The CEPHEUS trial evaluated quadruplet therapy in transplant-ineligible patients, revealing important insights about treatment benefits across different risk groups. The study enrolled 395 patients with equal randomization between D-VRd and VRd, focusing particularly on cytogenetic risk stratification. Traditional high-risk cytogenetics (deletion 17p, t[4;14], t[14;16]) represented only 50 patients (25 per arm), showing modest benefit from quadruplet therapy. When expanded to include 1q21 amplification, the high-risk group increased to 180 patients but surprisingly showed no additional benefit from daratumumab addition. The primary benefit appeared concentrated in standard-risk patients, contrasting with transplant-eligible trial results where high-risk patients derived substantial benefit from treatment intensification.

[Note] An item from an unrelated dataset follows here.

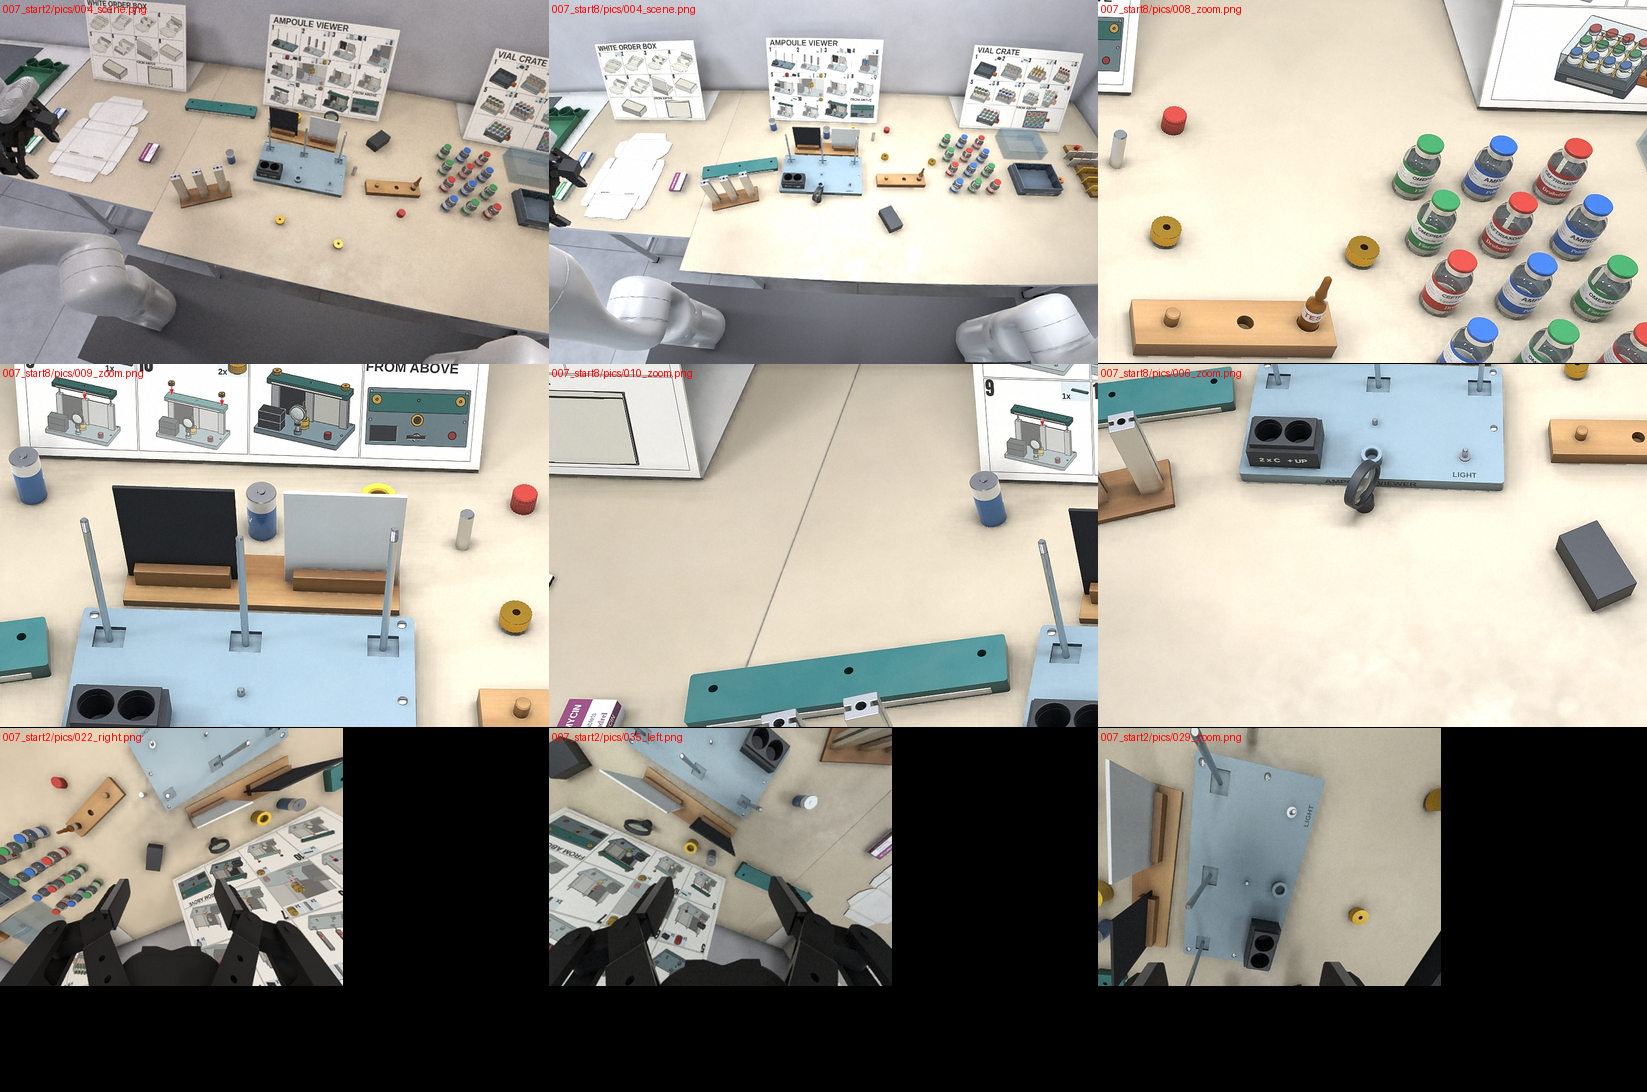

The CEPHEUS trial results highlight the complexity of treating transplant-ineligible patients with multiple myeloma, particularly regarding risk stratification and treatment selection. Although quadruplet therapy showed overall benefit, the lack of improvement in expanded high-risk cytogenetics patients raises questions about optimal treatment approaches for this population. Experts emphasize that transplant-ineligible patients represent a heterogeneous group including frail patients and those who defer transplant, requiring individualized treatment strategies. The trial’s findings suggest that standard-risk transplant-ineligible patients derive the most benefit from quadruplet intensification, whereas high-risk patients may require alternative approaches or more intensive regimens to achieve optimal outcomes in the absence of transplant consolidation.